Ao Mestre Valfrides, Com Carinho

Desde que me entendo por gente alfabetizada, sou fiel devoto da palavra escrita. Se uma imagem vale por mil delas, foda-se a imagem. Desde que fui muito bem alfabetizado pela clássica, tradicional e eficientíssima (e por isso mesmo execrada pela peidagogia "moderna") cartilha Caminho Suave, de Branca Alves de Lima, sempre morri de amores pela palavra escrita. Paixão, haja vista como escrevo, não correspondida, é claro.
Quereria ser como o Chico, o Buarque, o cara de quem as palavras gostam, até as palavras se rendem aos encantos e ao olhos ardósia de Chico.
Sempre li. Muito. Inicialmente, muito gibi. Da Disney e da Turma da Mônica. Uma tia, irmã mais nova de meu pai, comprava-os aos montes, lia-os e repassava-os para os sobrinhos. Depois, com cerca de 12, 13 anos, passei para os quadrinhos de heróis. A dizer, de novo, da relação da imagem com a palavra escrita, sempre preferi o gibi que, a exemplos, um desenho animado do Mickey e do Pateta, uma animação ou mesmo um filme de heróis. Até hoje, prefiro.
Livros, também, li bastante. Com nove ou dez anos, lera já toda a coleção infantil do Monteiro Lobato. Quase toda a coleção Vagalume da época : O Escaravelho do Diabo, A Ilha do Tesouro, O Menino de Asas, O Caso da Borboleta Atíria, entre outros. Coleção Francisco Marins, Nas Terras do Rei Café, O Coleira-Preta. A excelente coleção Para Gostar de Ler, coletâneas de crônicas, selecionadas para o ensino fundamental, de autores como Rubem Braga, Fernando Sabino, Carlos Drummond de Andrade, Paulo Mendes Campos, Clarice Lispector etc.

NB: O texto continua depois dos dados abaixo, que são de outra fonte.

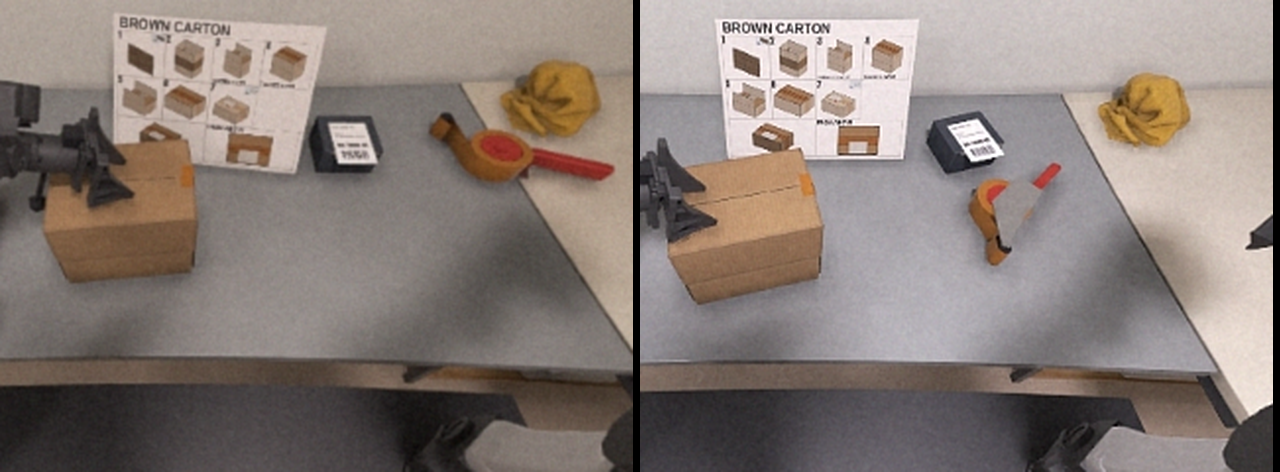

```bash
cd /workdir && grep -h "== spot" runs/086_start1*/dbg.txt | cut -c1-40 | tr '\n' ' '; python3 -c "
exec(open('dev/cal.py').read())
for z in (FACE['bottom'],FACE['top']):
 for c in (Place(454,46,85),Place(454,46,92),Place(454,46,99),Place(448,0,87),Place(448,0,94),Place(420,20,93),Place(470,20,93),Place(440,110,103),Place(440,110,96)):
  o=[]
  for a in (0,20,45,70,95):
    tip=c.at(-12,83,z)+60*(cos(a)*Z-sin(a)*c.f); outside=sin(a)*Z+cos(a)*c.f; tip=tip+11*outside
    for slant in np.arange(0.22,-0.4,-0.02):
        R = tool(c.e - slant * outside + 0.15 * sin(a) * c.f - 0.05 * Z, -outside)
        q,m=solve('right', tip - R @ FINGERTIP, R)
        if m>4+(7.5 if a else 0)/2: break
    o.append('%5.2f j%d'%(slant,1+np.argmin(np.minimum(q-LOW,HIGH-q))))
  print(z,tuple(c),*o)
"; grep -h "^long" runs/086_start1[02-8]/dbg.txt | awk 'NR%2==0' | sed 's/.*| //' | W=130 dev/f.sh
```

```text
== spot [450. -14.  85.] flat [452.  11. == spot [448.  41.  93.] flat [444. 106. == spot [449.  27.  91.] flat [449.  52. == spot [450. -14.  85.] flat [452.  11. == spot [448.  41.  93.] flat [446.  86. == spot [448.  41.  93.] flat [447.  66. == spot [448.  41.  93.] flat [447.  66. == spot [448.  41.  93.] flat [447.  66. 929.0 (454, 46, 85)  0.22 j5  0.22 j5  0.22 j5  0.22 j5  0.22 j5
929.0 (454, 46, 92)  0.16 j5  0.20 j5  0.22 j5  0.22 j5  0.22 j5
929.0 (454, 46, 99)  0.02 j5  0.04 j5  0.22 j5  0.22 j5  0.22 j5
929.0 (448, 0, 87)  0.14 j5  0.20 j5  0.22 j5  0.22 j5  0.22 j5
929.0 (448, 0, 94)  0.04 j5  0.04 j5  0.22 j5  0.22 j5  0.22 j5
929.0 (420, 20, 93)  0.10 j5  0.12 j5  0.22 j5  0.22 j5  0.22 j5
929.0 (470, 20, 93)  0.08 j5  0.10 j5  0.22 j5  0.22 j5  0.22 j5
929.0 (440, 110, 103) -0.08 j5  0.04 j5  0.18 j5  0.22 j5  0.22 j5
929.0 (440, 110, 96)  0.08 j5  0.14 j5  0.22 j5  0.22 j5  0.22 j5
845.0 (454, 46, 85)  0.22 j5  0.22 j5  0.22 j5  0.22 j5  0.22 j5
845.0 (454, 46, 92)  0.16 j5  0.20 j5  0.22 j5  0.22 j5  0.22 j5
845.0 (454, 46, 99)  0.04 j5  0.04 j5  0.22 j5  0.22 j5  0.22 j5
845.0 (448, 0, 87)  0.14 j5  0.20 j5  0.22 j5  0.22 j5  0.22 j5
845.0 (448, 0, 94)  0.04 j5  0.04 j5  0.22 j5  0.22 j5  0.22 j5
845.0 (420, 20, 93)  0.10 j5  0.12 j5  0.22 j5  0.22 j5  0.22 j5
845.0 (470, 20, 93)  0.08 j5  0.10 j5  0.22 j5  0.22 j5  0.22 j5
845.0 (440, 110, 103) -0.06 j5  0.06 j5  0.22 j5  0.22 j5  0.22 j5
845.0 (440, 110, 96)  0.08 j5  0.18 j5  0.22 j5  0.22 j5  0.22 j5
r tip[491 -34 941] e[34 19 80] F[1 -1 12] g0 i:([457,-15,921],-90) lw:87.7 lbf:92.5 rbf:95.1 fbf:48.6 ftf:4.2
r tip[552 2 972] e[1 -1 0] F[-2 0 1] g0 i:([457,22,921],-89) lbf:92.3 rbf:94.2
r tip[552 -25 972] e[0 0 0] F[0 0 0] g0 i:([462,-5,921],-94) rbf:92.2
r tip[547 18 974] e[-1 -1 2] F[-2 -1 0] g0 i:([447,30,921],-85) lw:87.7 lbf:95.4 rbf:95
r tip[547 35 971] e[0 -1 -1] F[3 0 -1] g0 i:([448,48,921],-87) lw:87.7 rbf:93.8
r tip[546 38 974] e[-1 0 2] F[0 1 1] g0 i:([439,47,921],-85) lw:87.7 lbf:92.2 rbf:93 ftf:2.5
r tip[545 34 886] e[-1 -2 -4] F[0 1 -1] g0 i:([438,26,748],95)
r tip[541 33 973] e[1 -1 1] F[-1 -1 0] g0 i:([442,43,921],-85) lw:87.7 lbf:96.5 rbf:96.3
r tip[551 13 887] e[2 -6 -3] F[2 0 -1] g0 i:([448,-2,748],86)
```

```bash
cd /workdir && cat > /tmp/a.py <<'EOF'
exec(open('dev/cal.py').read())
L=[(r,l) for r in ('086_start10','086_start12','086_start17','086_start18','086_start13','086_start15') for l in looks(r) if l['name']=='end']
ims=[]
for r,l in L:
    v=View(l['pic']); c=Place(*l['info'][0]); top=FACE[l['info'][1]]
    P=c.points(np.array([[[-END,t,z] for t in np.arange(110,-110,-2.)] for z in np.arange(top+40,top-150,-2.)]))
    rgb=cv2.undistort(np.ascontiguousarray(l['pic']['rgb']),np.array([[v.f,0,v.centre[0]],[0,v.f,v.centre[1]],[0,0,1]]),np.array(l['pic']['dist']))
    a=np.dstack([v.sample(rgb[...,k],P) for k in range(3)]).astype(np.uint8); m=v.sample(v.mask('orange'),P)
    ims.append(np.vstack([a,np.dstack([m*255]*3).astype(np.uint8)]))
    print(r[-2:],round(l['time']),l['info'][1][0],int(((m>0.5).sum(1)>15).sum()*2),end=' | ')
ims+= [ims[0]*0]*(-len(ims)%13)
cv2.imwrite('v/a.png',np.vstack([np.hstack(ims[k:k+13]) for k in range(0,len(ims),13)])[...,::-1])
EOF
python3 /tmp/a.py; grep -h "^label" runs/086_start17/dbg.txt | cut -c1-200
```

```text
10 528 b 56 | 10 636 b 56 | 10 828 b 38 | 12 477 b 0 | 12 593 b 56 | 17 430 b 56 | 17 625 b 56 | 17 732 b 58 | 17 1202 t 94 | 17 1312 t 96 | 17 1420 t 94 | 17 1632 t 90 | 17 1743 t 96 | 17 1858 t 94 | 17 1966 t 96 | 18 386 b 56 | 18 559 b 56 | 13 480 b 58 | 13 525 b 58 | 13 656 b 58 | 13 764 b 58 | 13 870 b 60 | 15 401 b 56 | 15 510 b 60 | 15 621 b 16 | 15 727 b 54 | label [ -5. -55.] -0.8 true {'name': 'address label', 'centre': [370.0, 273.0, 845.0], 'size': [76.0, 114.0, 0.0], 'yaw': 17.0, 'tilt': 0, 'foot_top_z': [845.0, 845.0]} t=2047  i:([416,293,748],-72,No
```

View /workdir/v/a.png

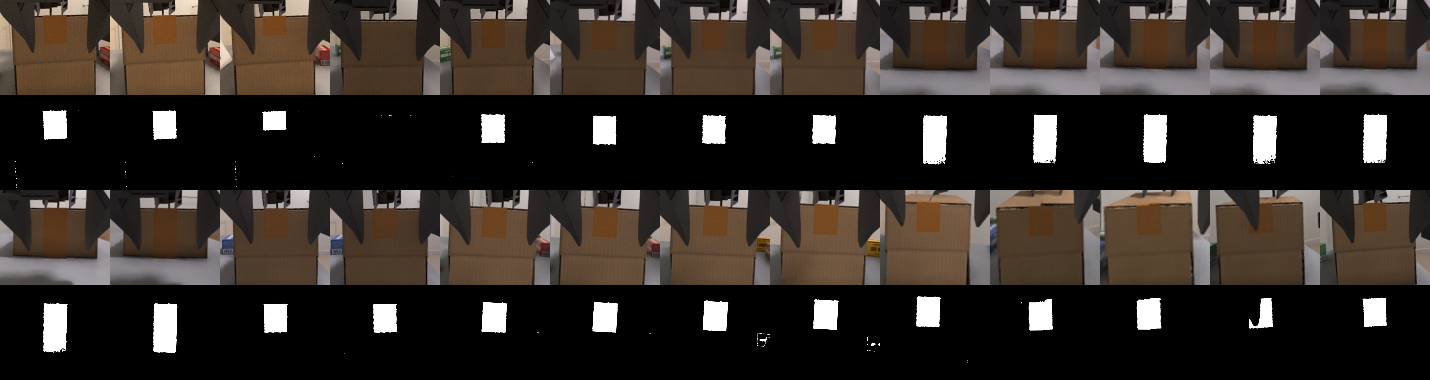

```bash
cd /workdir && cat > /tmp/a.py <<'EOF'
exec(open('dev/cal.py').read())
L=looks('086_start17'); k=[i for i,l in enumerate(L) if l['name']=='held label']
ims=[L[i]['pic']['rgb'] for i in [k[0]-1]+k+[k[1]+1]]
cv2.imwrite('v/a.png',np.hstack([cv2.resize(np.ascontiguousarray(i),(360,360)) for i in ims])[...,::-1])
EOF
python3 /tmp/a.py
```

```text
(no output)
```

Contudo, foi apenas entre os anos de 1983 e 1984 que migrei da literatura infantil para a dita literatura "séria"; eu contava, então, com 16 para 17 anos de idade.
Ingresso conduzido e regido pela batuta de um dos melhores professores que tive na vida, dos melhores professores que alguém poderia ter, o mestre Valfrides, de quem tive a honra e o privilégio de ser aluno nos meus segundo e terceiro anos do Colegial, no Colégio Objetivo, de São José dos Campos. Mestre Valfrides residia em São Paulo, capital, mas viajava por várias unidades do Objetivo em outras cidades.
Figura das mais peculiares, o mestre Valfrides. Educadíssimo. Pessoa das mais finas com que convivi. Modos de fidalgo, o mestre Valfrides. Chamava-nos de senhores, falava sempre baixo, vocabulário impecável, de gestos contidos - ainda que, às vezes, teatrais -, falava sempre com as mãos postas junto ao peito ou com os braços esticados junto ao corpo. Tão sério - sem ser ranzinza - que acabava por ser engraçado. Um tímido dos mais prolixos. Sempre iniciava a aula em tom de revisão e recordação da aula anterior : "- na quarta-feira próxima passada, falamos sobre...".
Tínhamos aula dupla com ele sempre às quartas. Cem minutos que eu não via passar, pareciam cinco minutos. Aula Juscelino Kubitscheck, a do mestre Valfrides, cem minutos em cinco.
Com mestre Valfrides, aprendi que a literatura séria não é, necessariamente, chata. Aprendi que o Romantismo pode não ser apenas meloso e piegas, um mar de rosas no qual se banham os amantes; pelo contrário, surpreendeu-me e fascinou-me saber que ele poderia também ser lúgubre, tétrico, até. Deleitou-me, os "causos" da Noite na Taverna, de Álvares de Azevedo, contado-nos por mestre Valfrides. Se aquilo era Romantismo, eu sempre fora, sem saber, um romântico incurável.
O gosto pela poesia, até então inexistente, foi-me despertado, igualmente, em suas aulas, quando nos declamou Versos Íntimos, de Augusto dos Anjos, de alcunha o Poeta da Putrefação, o soneto que termina assim : "se alguém causa inda pena a tua chaga, Apedreja essa mão vil que te afaga, Escarra nessa boca que te beija!"
Pãããããta que o pariu!!! Se escarrar na boca que te beija e apedrejar a mão vil que te afaga era poesia, descobri, com os pelos do braço arrepiados, que eu gostava de poesia, então. Depois vieram Bandeira, Drummond, Cecília Meireles, Álvaro de Campos e que tais.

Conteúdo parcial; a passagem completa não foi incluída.